Mike DeWine Posts Holocaust Ceremony, Silent on Nazi Protest of Drag Brunch

Social media users assailed Ohio Governor Mike DeWine after he tweeted on Monday about an annual Holocaust commemoration while remaining silent on the Nazi extremist group that protested a drag charity brunch in Columbus on Saturday.

The annual Drag Brunch, sponsored by Land-Grant Brewing Company, was raising money for Kaleidoscope Youth Center (KYC), an organization that supports LGBTQ+ youth in Ohio. About halfway through the event, a group of masked protesters clad in black and red disrupted the brunch as they waved a flag bearing a swastika and chanted racial epithets, homophobic and transphobic slurs.

Videos of the protest went viral on social media, raking in thousands of likes, comments and shares. The clips show a dozen or so protesters, apparently called Blood Tribe, exhibiting Nazi symbols and gestures. The group left without incident after roughly 30 minutes, according to social media posts.

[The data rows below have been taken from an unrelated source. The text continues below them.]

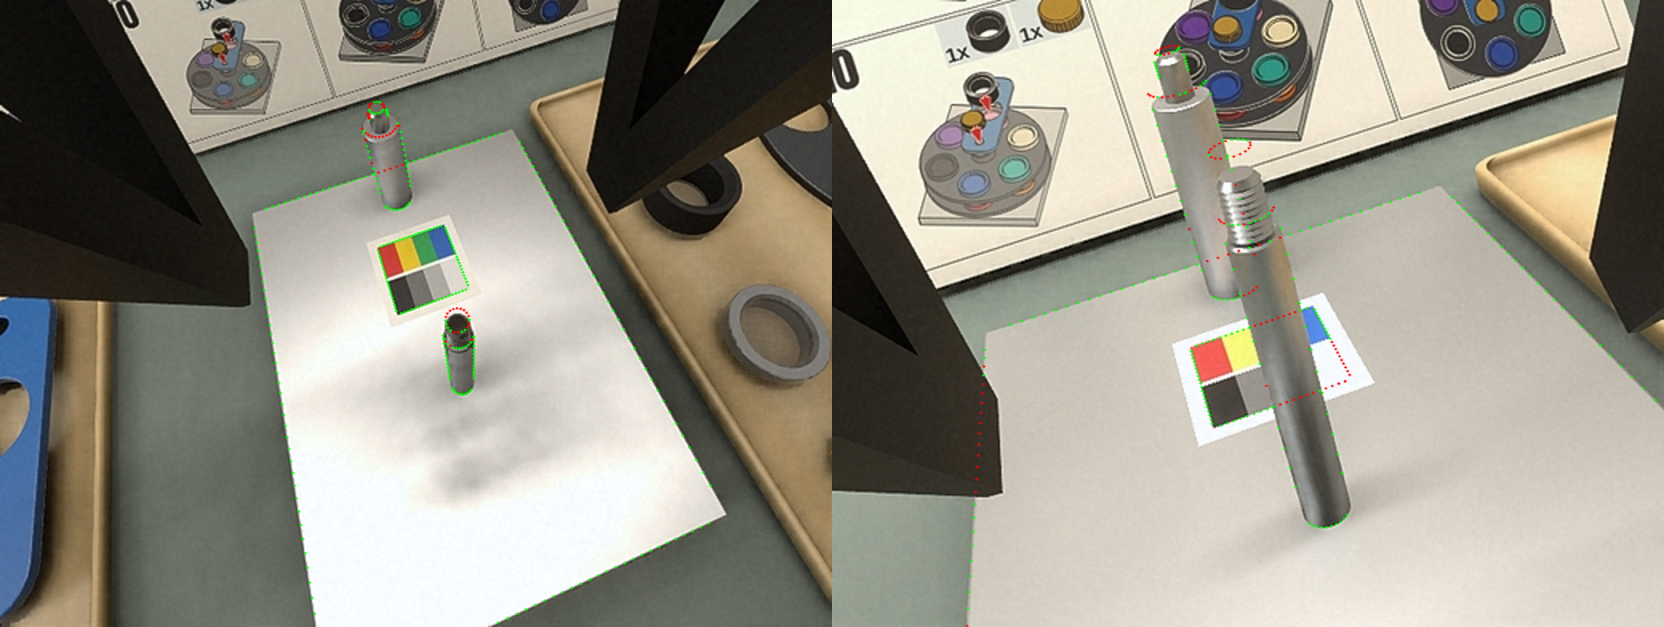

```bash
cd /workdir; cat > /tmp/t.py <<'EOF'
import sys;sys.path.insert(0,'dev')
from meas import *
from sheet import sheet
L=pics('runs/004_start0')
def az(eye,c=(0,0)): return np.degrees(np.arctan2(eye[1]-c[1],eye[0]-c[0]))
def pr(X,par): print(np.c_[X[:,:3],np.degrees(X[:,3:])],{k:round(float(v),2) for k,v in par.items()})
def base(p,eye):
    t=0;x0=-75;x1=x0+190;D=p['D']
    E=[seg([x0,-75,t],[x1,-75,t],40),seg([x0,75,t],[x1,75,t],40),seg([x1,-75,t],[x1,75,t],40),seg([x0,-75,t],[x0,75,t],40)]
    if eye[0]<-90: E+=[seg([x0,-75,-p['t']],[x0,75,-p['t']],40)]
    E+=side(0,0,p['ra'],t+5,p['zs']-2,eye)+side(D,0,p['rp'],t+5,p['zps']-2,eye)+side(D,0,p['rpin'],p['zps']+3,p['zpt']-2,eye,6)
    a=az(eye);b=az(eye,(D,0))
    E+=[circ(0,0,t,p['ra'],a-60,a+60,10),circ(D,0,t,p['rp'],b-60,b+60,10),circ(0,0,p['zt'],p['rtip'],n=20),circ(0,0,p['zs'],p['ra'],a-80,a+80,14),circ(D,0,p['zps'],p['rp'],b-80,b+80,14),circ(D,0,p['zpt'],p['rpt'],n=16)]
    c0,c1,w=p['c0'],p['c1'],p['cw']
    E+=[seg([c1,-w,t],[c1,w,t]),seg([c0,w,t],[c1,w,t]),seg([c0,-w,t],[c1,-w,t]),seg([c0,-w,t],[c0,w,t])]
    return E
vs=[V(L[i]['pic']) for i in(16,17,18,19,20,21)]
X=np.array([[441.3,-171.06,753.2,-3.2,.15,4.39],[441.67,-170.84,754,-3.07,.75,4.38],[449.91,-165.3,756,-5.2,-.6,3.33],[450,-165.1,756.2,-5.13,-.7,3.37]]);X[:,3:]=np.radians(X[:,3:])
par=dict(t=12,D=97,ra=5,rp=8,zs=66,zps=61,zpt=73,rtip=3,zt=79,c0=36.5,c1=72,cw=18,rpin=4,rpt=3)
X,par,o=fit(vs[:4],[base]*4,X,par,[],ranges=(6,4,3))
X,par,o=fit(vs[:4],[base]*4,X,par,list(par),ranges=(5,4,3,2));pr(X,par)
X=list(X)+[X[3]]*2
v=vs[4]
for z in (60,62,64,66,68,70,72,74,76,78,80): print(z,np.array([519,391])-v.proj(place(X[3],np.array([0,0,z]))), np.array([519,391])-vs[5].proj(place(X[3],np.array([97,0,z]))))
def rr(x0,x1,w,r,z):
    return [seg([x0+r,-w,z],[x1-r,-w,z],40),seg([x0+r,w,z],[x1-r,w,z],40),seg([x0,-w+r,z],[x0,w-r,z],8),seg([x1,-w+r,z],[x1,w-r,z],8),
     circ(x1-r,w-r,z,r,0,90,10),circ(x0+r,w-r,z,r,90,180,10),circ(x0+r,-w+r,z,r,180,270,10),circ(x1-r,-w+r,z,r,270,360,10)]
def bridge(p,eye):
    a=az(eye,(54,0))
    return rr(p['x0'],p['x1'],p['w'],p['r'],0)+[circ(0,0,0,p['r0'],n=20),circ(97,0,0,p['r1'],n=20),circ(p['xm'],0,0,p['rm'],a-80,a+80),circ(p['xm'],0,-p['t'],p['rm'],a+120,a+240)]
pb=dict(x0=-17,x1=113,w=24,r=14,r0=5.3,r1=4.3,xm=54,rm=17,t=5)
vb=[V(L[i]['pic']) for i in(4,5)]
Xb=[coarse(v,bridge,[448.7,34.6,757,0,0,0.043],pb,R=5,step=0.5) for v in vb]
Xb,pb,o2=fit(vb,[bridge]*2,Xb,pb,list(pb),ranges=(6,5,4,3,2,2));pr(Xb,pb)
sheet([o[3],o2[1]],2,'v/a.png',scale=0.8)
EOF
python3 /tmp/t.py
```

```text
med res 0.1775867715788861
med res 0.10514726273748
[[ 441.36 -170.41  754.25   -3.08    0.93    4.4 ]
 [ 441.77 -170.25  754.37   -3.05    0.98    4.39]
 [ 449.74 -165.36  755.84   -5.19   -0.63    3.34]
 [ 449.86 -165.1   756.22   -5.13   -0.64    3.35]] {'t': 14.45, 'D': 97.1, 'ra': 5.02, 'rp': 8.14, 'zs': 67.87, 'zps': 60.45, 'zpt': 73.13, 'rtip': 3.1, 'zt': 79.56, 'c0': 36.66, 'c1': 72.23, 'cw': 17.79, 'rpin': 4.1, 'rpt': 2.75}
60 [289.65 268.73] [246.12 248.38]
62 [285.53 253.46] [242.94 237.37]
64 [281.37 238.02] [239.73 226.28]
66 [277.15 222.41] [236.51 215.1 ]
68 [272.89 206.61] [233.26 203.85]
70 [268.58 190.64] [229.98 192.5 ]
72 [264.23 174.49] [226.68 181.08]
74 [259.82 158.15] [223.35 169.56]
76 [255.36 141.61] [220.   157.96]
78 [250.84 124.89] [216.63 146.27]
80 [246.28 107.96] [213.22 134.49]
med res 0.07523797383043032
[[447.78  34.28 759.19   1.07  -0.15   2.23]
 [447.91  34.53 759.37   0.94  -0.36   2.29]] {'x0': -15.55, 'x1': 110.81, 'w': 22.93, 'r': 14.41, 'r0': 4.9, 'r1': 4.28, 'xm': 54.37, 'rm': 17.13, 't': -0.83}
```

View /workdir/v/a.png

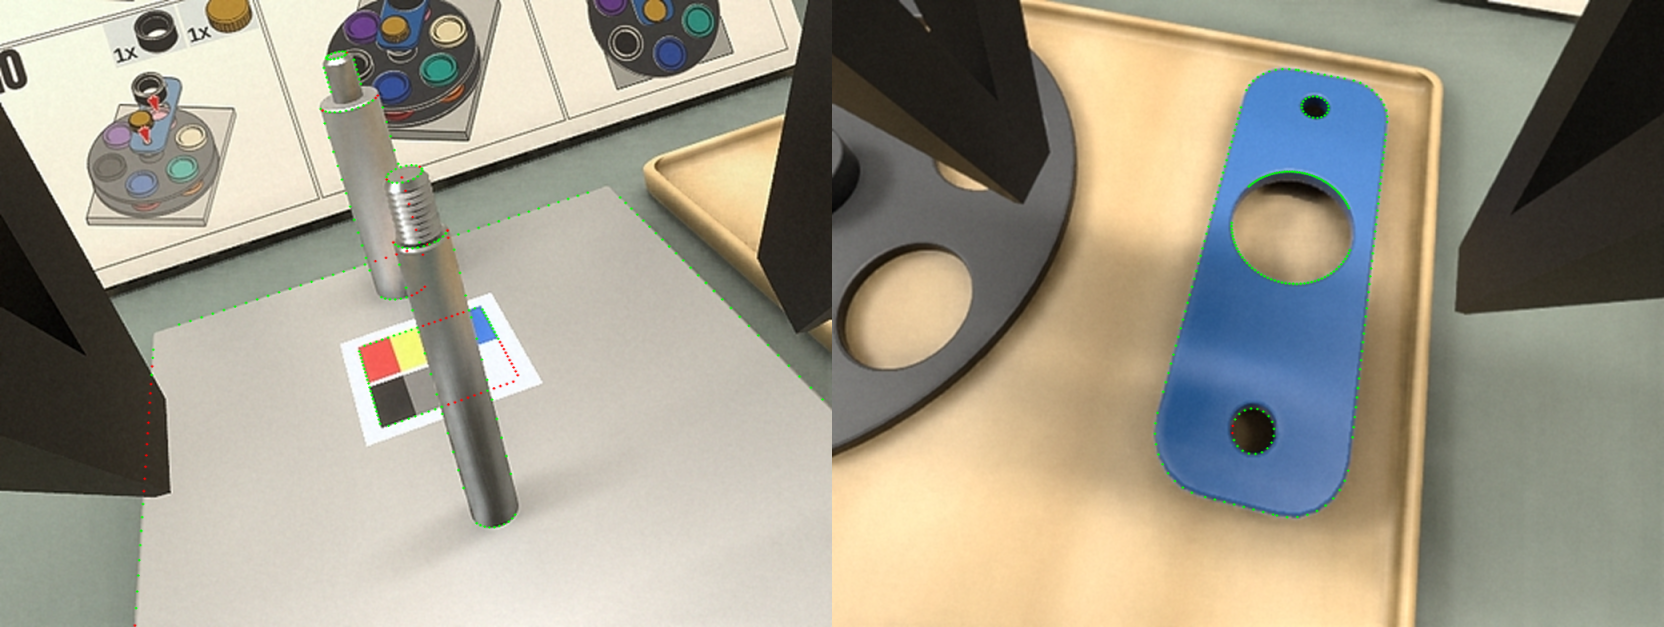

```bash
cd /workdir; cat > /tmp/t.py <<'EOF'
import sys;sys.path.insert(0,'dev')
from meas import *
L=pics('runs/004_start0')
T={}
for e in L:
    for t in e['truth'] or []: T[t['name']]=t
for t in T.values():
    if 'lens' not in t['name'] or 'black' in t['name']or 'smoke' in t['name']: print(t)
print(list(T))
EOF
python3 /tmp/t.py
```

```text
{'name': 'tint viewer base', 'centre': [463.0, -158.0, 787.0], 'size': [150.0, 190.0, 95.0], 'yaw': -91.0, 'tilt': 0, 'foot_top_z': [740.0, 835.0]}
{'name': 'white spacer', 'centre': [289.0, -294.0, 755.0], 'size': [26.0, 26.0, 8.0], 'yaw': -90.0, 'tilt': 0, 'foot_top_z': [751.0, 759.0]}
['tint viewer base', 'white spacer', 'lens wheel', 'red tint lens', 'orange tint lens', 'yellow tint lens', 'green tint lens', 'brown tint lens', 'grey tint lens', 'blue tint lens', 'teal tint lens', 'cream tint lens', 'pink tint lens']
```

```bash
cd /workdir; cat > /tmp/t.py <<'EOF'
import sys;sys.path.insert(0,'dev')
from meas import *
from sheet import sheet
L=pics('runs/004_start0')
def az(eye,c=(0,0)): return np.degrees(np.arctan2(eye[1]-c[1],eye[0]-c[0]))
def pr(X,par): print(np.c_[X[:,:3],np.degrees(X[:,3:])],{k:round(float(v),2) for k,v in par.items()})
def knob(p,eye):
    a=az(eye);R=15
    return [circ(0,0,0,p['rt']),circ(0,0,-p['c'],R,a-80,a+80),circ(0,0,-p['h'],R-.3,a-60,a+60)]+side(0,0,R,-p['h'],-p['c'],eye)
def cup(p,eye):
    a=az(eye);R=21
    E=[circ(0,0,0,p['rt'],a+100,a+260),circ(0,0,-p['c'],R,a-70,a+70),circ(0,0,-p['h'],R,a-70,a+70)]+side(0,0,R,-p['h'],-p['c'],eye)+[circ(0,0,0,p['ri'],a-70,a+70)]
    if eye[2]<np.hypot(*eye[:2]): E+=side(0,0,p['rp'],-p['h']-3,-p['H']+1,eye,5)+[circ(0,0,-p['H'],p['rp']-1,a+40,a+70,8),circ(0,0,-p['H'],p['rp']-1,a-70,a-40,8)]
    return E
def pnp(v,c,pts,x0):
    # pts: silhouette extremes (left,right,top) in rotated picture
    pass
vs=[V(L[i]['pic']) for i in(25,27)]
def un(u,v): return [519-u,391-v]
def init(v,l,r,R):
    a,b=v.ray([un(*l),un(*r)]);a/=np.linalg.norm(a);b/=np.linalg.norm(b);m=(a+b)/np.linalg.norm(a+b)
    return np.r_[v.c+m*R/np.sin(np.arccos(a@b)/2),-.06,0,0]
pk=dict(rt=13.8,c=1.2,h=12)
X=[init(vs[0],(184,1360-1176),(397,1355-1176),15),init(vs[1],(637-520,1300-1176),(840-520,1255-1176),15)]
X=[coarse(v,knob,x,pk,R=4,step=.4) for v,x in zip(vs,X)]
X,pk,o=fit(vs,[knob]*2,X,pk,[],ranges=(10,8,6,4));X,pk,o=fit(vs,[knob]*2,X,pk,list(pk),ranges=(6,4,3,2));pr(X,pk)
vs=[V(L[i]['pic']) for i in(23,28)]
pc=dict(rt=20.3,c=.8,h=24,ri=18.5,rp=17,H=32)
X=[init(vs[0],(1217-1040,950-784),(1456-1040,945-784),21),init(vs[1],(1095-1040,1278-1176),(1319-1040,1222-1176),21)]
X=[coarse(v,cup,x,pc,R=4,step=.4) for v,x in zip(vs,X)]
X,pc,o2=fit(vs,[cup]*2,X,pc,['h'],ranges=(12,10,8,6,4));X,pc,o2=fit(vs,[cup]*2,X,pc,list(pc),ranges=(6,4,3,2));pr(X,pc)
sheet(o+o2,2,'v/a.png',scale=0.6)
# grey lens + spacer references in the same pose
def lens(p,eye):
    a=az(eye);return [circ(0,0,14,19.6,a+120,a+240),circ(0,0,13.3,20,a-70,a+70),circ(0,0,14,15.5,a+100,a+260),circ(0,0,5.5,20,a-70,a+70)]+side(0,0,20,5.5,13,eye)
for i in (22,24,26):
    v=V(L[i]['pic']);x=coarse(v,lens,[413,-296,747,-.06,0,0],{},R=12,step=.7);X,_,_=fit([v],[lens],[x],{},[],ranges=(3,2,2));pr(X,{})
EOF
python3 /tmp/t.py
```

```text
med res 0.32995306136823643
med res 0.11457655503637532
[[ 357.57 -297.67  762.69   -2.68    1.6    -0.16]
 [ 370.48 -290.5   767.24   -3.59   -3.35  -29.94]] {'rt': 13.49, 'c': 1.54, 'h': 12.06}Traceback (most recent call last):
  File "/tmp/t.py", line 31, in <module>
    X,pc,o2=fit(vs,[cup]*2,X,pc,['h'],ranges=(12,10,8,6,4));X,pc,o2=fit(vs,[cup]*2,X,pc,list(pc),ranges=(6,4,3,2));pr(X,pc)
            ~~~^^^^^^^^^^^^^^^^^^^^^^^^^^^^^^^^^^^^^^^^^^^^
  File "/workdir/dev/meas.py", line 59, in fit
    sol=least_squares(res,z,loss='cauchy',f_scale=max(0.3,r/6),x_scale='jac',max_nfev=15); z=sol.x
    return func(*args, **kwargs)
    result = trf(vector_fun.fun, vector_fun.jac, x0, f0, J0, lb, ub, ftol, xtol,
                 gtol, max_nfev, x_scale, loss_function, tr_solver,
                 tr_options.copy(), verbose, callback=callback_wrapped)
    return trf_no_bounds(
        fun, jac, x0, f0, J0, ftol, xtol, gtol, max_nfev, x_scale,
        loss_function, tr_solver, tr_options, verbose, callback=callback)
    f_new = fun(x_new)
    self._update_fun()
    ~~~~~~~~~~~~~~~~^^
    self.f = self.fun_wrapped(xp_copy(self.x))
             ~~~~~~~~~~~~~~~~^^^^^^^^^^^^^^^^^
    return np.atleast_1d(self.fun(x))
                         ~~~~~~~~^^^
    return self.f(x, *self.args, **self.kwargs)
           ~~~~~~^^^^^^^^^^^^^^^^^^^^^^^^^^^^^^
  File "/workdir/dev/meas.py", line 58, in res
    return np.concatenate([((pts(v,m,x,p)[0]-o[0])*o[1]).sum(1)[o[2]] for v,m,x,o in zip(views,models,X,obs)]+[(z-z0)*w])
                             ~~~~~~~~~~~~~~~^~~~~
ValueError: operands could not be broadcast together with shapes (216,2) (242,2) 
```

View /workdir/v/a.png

About 500 people pre-registered to attend the charity brunch, which raised $5,000 for KYC plus an additional outpouring of support since videos of the protest went viral over the past several days, Jennifer Kuhn, KYC director of community partnerships and external relations, told Newsweek in an email.

The drag brunch protest in Columbus is an example of the hate the LGBTQ+ community faces and continues to overcome, Kuhn said.

"There were maybe 20 or so Nazis that showed up, yet hundreds attended the fundraiser," Kuhn added to Newsweek. "Our love and support together is greater than their hate."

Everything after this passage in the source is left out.